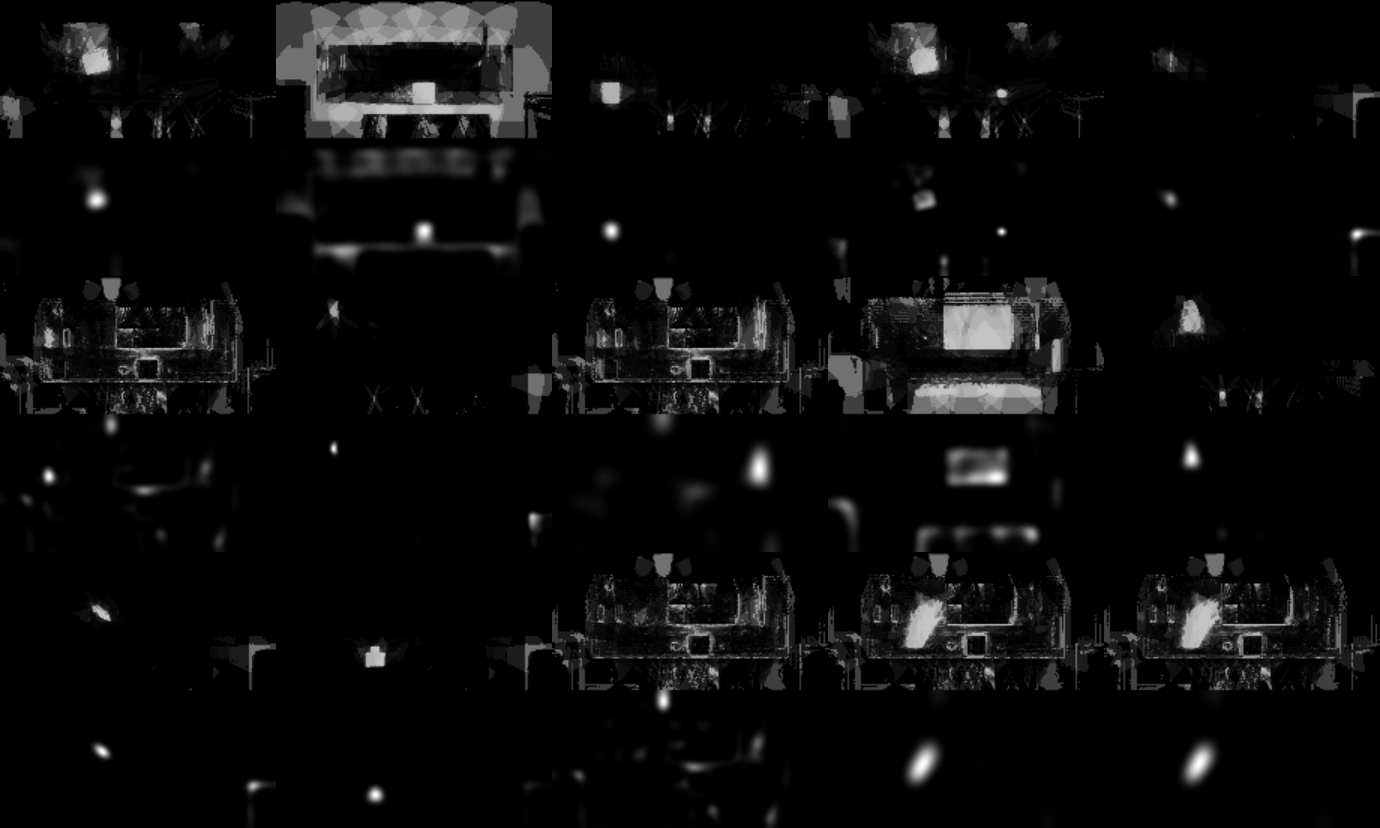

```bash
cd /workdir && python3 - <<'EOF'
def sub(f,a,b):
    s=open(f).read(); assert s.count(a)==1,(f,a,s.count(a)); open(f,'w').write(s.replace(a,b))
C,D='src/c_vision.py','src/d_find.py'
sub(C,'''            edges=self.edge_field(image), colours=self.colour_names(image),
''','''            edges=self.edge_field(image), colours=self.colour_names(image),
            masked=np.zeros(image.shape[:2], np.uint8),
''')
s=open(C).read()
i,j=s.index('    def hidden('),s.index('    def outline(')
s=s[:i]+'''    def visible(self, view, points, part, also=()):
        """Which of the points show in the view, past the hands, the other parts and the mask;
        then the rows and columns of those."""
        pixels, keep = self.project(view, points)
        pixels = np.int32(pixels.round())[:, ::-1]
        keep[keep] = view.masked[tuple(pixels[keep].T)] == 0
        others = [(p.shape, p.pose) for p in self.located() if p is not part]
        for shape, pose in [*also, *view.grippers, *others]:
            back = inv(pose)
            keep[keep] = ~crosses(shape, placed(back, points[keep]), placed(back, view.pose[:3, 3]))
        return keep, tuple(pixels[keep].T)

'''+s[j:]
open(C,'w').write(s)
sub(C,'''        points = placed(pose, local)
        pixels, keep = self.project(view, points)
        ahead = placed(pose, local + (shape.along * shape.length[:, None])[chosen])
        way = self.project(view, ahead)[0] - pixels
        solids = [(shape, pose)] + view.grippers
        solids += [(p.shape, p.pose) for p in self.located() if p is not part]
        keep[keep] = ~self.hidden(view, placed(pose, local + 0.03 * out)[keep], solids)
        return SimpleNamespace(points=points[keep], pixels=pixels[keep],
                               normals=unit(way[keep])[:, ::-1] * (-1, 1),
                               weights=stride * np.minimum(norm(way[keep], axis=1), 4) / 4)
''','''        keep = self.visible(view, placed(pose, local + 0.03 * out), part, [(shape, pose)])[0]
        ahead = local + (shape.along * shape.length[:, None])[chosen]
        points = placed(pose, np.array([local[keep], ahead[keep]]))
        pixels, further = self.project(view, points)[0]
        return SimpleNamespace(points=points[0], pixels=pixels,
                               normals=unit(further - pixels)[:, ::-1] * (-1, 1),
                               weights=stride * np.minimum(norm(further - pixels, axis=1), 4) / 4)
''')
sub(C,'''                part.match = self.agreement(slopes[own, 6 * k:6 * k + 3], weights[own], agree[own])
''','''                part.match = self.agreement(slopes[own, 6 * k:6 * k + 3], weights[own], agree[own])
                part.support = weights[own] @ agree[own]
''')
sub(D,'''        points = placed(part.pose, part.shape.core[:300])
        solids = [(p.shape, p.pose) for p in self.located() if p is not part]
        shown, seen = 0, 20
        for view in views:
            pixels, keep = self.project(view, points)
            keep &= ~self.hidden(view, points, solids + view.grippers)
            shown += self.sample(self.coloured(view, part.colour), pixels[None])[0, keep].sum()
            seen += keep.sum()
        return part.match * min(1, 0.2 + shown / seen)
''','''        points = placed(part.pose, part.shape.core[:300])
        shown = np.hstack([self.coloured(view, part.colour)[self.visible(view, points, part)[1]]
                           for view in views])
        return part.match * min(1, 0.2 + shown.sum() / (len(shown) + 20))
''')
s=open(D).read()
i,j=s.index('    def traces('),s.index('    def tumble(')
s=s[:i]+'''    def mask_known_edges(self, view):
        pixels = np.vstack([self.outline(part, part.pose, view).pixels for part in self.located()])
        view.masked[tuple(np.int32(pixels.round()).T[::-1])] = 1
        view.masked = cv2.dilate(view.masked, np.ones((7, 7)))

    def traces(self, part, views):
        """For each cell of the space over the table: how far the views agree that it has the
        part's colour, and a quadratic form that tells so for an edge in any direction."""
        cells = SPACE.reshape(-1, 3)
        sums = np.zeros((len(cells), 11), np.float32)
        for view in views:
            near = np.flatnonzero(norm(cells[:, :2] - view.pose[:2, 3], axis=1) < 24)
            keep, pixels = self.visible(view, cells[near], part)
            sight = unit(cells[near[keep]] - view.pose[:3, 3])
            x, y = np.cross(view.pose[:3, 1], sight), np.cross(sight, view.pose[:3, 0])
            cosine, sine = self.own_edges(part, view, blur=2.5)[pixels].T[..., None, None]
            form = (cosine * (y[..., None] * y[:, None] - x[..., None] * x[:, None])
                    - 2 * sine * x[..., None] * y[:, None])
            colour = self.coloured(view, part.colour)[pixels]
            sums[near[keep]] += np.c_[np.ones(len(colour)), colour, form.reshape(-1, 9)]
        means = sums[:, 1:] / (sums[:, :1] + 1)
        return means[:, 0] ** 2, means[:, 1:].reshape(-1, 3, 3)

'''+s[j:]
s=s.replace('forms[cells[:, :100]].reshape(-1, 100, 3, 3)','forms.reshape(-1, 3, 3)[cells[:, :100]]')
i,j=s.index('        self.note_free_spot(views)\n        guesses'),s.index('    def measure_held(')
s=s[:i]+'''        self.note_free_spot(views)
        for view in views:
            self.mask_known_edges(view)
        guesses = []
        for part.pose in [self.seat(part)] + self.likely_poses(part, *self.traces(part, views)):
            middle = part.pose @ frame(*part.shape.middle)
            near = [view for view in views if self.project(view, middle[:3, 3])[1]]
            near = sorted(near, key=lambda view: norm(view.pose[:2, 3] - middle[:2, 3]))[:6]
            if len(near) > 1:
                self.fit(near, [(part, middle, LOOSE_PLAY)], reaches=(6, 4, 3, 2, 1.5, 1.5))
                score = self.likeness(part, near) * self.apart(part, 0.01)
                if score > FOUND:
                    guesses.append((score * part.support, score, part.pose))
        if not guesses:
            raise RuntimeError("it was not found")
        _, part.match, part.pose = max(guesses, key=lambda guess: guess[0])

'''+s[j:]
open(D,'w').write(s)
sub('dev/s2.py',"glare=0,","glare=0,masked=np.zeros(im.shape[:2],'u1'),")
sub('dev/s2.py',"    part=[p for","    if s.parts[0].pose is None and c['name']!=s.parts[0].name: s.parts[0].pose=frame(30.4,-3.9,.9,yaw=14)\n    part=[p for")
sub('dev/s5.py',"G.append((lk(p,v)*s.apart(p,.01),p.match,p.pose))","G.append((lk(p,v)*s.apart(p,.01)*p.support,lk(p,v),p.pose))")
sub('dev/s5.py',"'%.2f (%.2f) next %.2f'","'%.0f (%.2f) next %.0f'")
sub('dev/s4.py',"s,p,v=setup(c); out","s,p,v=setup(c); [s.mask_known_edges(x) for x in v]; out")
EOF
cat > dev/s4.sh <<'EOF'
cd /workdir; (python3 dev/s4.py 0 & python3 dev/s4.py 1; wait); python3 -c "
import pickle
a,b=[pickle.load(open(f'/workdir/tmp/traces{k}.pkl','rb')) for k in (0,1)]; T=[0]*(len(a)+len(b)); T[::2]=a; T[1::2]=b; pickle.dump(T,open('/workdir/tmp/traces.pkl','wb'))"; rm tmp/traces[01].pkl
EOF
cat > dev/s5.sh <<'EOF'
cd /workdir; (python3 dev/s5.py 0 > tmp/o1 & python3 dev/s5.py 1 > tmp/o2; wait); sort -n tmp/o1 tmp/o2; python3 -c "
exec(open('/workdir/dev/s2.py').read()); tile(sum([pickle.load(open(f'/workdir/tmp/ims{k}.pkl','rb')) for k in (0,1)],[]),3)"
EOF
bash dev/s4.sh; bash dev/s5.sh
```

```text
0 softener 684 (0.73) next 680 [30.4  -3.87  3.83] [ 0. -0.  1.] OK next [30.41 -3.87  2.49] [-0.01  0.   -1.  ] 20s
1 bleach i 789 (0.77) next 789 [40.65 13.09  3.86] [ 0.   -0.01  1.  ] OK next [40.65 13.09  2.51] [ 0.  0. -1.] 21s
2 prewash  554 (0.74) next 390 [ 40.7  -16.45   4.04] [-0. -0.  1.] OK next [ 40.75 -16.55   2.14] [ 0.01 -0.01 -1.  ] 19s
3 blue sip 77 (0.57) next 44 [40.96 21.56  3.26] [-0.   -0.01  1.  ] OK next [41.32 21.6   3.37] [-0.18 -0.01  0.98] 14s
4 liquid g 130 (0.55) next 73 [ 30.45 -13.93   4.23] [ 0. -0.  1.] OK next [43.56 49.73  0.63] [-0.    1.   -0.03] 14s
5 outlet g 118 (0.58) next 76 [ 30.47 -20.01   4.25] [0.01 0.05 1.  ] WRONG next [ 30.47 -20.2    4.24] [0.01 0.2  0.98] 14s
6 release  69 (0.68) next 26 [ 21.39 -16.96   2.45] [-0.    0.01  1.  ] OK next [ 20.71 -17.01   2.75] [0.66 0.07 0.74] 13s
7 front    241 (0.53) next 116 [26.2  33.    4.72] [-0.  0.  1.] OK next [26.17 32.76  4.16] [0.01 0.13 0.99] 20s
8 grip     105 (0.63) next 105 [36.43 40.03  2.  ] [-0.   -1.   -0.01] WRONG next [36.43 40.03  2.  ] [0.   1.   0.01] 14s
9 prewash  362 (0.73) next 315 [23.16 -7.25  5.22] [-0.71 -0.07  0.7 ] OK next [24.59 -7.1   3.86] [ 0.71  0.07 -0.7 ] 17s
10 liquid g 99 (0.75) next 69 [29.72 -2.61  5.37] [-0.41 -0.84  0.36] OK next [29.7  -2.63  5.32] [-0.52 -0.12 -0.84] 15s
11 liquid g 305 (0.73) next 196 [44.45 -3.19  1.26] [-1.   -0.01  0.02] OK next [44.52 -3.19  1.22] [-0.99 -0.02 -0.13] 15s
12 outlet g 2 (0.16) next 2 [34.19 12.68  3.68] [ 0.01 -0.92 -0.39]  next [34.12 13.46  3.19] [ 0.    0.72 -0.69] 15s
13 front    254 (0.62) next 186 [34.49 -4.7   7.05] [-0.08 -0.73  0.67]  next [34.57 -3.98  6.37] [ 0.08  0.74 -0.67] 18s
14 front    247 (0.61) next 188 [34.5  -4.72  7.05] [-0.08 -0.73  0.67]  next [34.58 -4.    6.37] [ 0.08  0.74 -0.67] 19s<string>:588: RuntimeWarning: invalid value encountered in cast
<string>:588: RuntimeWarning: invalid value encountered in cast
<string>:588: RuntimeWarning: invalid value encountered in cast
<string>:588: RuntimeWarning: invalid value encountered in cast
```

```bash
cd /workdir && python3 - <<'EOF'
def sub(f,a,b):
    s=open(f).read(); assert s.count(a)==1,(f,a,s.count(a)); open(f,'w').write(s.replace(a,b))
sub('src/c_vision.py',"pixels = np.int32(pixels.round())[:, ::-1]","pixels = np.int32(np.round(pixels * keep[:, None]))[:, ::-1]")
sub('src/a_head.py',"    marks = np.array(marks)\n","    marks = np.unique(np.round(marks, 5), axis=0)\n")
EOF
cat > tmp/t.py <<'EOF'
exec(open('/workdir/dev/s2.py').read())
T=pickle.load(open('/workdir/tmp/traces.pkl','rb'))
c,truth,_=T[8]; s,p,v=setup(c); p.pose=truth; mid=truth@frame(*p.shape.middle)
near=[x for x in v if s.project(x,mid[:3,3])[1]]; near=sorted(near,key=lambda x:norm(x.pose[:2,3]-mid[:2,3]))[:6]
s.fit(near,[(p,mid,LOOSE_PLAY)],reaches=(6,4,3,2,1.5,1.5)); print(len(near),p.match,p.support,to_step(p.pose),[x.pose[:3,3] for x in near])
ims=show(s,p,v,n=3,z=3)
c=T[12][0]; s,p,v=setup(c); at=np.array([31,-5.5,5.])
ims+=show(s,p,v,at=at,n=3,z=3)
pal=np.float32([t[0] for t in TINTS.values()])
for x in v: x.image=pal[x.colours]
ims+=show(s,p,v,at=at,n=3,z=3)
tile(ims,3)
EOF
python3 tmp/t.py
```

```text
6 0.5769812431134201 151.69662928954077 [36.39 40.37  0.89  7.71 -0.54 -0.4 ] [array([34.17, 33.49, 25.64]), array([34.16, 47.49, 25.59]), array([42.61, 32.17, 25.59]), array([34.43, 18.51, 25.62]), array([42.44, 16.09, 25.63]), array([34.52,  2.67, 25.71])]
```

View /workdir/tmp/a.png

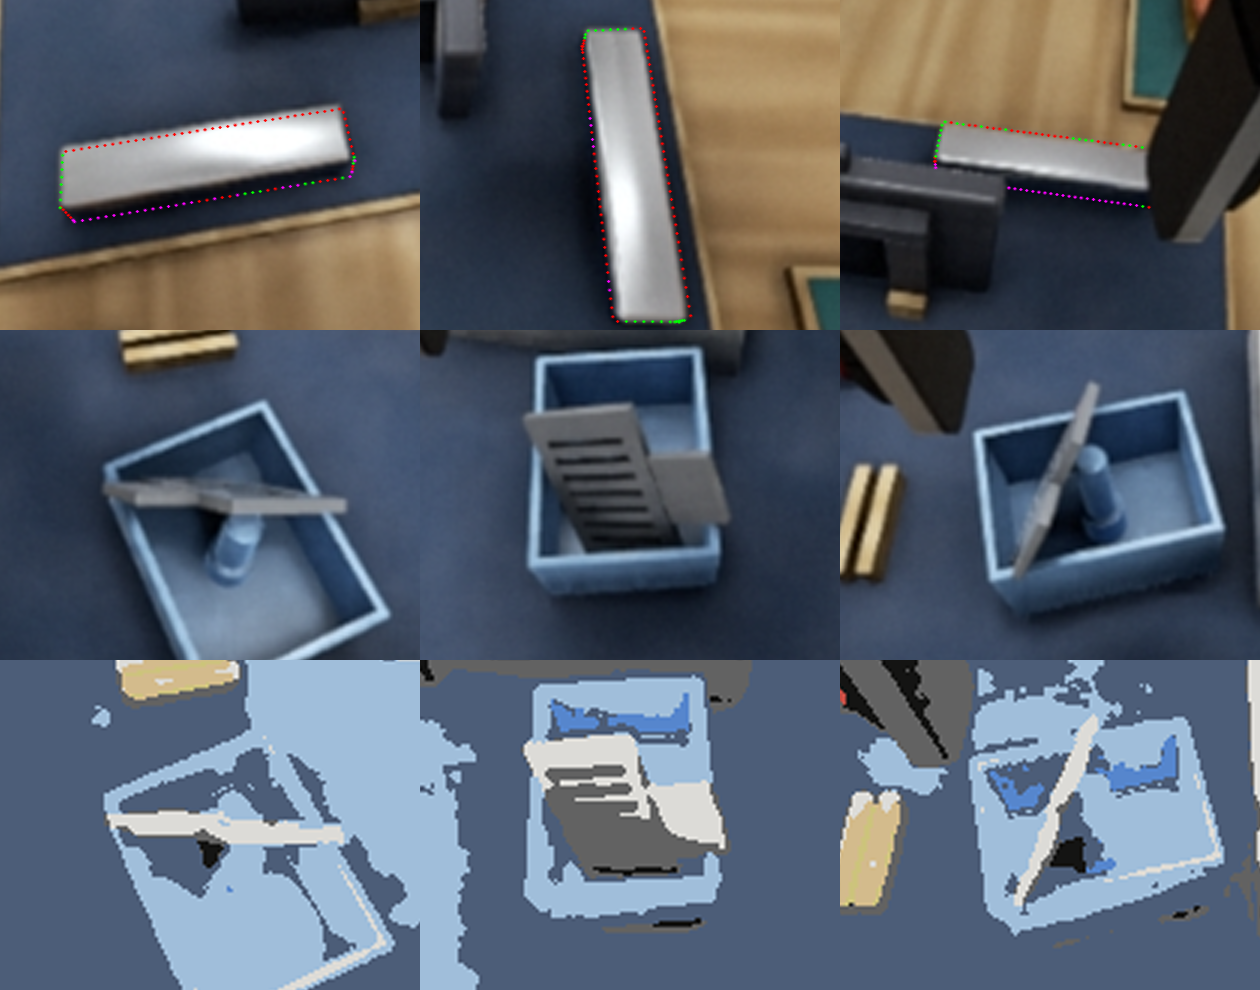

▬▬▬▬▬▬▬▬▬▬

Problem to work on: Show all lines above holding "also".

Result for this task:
s=s[:i]+'''    def visible(self, view, points, part, also=()):
        for shape, pose in [*also, *view.grippers, *others]:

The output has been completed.